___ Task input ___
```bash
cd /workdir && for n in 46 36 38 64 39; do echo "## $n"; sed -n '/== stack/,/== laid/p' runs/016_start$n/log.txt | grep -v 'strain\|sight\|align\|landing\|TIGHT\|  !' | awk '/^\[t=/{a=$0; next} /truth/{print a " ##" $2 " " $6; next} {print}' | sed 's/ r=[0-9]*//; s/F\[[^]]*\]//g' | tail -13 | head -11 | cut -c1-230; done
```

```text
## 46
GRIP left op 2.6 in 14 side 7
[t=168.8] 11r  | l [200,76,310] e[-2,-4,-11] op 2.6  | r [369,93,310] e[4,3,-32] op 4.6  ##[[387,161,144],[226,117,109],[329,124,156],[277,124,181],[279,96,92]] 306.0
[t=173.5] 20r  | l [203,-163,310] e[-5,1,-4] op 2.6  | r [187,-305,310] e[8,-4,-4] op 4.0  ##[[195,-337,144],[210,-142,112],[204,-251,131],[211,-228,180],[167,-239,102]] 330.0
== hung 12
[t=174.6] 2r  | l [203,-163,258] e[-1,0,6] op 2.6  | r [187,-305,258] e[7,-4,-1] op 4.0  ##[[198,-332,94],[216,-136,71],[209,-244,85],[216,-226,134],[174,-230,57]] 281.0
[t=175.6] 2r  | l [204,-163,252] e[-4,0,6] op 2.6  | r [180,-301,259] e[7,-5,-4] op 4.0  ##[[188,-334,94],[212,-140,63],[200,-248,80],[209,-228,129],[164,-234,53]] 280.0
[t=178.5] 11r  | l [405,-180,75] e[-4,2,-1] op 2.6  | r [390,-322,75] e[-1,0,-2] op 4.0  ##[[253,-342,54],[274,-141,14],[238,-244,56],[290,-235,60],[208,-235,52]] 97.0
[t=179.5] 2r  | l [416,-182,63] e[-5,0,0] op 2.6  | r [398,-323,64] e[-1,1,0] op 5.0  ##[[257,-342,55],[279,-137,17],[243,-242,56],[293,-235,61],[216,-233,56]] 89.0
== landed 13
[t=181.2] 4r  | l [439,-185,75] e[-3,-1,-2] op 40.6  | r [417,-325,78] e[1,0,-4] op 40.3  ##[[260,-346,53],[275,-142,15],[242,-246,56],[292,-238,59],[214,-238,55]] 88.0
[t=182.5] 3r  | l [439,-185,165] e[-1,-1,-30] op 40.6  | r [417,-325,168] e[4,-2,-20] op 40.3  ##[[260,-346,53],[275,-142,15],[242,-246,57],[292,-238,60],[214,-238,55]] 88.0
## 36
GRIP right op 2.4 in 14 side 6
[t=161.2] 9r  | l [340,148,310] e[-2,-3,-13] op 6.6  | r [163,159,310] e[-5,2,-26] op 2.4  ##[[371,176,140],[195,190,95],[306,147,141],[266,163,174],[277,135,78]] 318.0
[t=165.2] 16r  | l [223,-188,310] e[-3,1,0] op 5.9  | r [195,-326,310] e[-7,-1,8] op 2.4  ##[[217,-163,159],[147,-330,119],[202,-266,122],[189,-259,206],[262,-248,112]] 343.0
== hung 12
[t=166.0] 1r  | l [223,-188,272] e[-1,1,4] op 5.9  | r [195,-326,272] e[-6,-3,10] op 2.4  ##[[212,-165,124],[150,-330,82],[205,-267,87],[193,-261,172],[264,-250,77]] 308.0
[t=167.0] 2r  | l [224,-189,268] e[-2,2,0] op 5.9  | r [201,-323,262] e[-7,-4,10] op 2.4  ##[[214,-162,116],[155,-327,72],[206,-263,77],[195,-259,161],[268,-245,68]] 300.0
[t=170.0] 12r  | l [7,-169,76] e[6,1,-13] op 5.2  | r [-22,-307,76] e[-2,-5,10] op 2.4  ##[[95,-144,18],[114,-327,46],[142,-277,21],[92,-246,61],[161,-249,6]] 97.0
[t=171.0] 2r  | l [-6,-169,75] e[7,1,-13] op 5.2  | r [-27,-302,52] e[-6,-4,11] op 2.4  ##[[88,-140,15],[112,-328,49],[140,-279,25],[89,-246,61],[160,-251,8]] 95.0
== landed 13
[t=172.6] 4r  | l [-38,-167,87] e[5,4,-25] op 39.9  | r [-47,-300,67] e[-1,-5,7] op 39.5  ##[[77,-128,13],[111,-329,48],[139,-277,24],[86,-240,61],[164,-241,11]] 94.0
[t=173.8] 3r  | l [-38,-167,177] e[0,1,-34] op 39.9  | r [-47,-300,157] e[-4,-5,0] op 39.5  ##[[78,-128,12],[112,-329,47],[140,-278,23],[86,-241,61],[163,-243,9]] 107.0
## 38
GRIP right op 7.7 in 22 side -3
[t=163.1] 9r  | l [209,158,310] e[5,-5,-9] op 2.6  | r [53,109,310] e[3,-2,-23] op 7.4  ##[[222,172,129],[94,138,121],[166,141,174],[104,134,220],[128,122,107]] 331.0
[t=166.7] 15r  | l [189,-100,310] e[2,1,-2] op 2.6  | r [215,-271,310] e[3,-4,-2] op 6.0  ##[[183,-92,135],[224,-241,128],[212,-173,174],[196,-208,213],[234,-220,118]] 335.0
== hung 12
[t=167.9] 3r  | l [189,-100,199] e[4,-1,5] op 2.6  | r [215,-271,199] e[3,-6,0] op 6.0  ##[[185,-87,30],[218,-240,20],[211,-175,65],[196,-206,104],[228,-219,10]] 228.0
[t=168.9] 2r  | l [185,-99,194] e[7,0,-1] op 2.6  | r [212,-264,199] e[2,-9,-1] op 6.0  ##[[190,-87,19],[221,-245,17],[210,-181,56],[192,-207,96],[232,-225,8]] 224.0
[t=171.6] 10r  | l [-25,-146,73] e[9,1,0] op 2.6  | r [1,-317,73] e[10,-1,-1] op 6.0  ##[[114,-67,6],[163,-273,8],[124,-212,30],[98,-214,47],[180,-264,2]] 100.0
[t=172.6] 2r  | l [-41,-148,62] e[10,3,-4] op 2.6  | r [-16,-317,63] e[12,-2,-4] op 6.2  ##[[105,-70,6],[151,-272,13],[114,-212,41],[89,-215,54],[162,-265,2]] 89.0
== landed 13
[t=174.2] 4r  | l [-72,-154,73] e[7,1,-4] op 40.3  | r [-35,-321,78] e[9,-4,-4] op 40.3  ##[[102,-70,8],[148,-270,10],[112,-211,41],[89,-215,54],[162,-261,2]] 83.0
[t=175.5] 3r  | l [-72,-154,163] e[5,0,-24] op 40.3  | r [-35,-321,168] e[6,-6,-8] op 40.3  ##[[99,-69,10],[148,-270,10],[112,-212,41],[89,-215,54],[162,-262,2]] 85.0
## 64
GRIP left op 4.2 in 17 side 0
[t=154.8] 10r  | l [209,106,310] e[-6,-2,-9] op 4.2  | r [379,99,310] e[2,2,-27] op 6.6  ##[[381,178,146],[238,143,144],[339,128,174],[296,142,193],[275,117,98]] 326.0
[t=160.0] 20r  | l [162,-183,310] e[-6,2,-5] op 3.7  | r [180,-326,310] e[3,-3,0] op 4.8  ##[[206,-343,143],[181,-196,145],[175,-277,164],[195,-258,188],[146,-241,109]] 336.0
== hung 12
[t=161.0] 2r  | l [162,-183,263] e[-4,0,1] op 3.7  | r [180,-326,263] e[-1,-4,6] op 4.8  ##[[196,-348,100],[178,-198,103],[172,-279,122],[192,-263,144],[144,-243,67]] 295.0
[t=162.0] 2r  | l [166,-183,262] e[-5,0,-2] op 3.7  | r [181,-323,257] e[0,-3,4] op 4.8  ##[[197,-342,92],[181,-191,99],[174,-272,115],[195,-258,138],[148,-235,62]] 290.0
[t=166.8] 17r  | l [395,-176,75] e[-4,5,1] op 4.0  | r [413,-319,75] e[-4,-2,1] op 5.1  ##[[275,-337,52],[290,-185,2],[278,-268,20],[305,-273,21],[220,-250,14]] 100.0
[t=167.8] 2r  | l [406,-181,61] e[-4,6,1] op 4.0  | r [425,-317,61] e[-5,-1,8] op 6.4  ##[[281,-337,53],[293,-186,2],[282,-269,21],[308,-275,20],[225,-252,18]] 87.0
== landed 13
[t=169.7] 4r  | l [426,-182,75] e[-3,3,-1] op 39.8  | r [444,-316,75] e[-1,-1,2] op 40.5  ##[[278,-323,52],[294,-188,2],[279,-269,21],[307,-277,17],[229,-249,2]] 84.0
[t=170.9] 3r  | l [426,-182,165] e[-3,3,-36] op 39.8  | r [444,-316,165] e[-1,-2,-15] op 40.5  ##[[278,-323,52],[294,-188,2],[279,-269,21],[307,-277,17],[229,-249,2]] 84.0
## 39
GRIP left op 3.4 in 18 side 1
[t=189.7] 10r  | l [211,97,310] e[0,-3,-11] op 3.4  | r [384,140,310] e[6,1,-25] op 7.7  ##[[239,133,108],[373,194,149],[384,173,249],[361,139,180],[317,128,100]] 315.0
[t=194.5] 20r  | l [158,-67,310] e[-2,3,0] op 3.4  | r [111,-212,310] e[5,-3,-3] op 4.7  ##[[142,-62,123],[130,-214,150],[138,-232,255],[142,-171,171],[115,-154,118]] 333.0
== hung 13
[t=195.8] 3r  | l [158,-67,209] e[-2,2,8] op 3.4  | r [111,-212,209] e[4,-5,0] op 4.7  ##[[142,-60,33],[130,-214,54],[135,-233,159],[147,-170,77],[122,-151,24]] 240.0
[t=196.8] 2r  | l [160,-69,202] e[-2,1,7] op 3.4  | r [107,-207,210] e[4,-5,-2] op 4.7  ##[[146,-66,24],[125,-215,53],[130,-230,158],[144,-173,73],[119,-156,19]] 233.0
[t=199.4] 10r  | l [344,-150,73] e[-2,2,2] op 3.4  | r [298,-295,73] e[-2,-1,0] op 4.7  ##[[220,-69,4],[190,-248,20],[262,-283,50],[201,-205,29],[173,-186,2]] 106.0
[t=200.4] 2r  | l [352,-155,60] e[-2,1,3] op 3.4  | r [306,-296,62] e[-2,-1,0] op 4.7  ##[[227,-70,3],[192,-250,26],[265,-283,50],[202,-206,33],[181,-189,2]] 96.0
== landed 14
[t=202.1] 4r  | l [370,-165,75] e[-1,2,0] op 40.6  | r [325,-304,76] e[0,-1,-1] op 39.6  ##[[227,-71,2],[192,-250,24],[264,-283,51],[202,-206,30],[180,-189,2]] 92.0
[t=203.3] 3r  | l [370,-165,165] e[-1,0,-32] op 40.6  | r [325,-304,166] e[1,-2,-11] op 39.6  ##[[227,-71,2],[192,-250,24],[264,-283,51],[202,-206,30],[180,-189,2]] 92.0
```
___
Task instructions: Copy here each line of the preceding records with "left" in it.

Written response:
GRIP left op 2.6 in 14 side 7
GRIP left op 4.2 in 17 side 0
GRIP left op 3.4 in 18 side 1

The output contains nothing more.